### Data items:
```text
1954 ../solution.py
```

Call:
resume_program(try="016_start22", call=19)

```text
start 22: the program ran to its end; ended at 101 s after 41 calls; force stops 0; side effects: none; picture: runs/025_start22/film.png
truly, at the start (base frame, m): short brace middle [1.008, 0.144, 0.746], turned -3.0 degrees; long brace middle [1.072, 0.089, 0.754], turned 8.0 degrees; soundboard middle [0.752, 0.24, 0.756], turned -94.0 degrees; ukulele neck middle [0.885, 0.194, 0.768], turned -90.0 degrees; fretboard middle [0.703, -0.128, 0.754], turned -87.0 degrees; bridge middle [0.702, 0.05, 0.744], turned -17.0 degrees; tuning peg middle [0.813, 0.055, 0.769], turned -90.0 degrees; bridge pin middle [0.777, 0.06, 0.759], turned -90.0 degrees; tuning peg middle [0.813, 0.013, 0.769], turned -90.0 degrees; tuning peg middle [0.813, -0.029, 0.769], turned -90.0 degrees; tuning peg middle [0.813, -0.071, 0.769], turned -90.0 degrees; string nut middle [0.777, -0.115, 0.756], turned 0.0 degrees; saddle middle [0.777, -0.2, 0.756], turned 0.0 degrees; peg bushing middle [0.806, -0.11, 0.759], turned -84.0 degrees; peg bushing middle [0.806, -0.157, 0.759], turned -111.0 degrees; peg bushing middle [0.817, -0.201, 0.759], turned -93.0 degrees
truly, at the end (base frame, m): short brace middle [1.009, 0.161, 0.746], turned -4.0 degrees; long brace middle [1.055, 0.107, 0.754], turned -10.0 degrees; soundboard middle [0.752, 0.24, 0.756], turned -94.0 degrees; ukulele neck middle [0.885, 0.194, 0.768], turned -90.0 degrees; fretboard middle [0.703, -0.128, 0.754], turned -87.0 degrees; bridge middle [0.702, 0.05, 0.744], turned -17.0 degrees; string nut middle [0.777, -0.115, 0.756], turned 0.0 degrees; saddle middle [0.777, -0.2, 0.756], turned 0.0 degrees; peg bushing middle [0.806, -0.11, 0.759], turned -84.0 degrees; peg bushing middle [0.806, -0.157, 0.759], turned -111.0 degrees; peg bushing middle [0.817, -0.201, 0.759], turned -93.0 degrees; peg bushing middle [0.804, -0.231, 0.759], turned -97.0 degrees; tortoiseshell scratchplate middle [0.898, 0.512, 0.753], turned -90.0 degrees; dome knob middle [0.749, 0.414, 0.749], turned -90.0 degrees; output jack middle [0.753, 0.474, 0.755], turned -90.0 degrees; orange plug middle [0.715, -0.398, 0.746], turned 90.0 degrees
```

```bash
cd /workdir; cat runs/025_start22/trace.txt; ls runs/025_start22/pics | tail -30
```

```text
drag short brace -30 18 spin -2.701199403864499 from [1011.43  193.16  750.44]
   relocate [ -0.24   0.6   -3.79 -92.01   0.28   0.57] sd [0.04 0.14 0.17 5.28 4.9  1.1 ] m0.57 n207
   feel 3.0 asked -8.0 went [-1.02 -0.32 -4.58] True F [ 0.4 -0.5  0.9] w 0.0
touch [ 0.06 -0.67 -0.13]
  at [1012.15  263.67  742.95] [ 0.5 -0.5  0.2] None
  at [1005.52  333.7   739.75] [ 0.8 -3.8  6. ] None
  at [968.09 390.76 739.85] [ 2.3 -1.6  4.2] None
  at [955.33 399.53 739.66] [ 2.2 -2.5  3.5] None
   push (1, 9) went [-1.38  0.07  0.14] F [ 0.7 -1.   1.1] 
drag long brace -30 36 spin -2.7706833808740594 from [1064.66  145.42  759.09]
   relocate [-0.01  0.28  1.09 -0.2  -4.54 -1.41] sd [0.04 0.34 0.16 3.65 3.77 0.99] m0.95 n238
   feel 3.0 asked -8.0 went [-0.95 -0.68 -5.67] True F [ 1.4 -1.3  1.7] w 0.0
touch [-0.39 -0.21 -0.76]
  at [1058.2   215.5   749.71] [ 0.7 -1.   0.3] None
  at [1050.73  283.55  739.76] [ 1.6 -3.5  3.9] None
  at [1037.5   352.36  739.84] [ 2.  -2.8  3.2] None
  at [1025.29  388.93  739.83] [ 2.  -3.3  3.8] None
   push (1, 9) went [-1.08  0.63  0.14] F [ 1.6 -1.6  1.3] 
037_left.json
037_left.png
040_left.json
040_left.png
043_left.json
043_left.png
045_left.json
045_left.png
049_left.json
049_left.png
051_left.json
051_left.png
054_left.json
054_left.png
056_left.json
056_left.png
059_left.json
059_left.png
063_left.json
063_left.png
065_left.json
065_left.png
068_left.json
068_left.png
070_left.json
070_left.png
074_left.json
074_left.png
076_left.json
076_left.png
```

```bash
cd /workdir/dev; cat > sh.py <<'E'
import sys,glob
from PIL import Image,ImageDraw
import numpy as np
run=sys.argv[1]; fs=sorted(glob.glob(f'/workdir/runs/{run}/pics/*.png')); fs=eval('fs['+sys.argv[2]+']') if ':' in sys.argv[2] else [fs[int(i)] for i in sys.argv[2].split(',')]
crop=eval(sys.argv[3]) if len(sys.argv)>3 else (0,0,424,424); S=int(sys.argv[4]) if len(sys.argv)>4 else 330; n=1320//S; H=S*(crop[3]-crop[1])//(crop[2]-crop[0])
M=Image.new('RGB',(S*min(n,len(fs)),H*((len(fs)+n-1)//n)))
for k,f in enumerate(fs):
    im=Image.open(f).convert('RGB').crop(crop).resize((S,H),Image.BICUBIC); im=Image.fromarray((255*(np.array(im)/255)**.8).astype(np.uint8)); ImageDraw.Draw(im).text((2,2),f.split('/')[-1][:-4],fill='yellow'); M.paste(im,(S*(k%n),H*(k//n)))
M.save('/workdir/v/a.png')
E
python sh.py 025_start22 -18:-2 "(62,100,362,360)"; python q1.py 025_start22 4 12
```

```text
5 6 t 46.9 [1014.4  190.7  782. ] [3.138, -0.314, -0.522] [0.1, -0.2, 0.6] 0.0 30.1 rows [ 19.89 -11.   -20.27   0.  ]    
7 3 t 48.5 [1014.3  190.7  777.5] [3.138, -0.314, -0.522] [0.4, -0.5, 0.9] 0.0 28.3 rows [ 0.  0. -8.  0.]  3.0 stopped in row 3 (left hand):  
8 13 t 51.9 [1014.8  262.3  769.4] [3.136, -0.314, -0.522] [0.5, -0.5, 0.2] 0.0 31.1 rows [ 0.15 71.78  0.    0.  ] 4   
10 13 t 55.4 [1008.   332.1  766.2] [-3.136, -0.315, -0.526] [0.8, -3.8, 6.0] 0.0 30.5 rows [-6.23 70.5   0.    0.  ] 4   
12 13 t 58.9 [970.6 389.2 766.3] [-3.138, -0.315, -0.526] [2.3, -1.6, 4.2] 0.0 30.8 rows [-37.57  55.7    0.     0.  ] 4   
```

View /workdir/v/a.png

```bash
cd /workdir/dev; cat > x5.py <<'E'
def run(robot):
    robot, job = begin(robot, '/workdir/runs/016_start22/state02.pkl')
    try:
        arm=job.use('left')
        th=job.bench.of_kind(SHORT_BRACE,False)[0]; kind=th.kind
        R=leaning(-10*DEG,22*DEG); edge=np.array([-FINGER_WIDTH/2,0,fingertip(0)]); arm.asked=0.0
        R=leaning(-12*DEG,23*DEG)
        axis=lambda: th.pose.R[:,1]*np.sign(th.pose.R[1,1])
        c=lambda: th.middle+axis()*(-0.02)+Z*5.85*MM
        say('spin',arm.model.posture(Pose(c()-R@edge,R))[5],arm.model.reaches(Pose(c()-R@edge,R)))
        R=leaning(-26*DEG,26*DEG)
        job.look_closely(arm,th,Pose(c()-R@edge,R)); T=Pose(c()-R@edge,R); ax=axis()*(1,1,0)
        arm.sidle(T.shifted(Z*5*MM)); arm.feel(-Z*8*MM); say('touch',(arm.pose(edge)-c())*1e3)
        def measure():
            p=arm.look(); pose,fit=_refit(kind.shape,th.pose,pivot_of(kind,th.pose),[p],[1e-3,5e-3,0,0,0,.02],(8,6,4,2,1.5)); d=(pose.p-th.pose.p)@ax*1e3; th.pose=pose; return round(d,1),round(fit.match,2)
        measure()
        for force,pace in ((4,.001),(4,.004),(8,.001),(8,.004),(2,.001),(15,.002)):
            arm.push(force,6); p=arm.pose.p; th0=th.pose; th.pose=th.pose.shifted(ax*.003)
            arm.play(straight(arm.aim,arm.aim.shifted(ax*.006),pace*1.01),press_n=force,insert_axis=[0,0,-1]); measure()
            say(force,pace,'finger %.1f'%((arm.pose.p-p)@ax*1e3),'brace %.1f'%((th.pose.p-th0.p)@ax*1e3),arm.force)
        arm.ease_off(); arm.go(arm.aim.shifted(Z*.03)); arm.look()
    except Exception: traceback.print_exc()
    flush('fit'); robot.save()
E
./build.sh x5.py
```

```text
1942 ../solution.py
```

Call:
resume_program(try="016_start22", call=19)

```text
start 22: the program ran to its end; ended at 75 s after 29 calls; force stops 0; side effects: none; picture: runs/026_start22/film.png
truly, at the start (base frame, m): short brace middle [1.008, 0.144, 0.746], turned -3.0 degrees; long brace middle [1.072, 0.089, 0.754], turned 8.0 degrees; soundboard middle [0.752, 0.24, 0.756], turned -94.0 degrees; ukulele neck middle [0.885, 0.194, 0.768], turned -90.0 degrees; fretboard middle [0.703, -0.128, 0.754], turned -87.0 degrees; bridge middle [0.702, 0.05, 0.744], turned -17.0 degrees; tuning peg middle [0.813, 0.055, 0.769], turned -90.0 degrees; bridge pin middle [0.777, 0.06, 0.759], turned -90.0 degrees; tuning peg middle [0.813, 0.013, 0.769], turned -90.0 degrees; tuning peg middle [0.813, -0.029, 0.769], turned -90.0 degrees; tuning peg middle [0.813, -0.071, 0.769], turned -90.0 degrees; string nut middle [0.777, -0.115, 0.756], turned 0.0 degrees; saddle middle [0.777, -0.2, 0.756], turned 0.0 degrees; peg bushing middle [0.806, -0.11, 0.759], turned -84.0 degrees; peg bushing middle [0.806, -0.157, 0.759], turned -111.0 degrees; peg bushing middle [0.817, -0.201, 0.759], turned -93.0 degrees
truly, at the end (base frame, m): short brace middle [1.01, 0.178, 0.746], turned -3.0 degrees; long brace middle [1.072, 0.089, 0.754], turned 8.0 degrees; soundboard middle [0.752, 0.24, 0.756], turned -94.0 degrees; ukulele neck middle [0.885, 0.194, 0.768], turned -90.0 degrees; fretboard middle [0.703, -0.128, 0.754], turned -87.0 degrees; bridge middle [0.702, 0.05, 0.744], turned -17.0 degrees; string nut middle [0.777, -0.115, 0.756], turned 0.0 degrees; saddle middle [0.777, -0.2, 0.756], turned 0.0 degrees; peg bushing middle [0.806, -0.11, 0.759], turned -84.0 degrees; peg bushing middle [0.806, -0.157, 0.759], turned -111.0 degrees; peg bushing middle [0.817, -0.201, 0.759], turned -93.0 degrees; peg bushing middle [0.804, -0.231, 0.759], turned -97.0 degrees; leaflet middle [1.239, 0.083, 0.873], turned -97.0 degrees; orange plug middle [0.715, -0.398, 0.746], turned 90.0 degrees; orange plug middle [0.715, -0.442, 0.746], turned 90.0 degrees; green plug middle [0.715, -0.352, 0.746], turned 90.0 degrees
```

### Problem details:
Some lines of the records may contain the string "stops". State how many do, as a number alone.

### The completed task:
2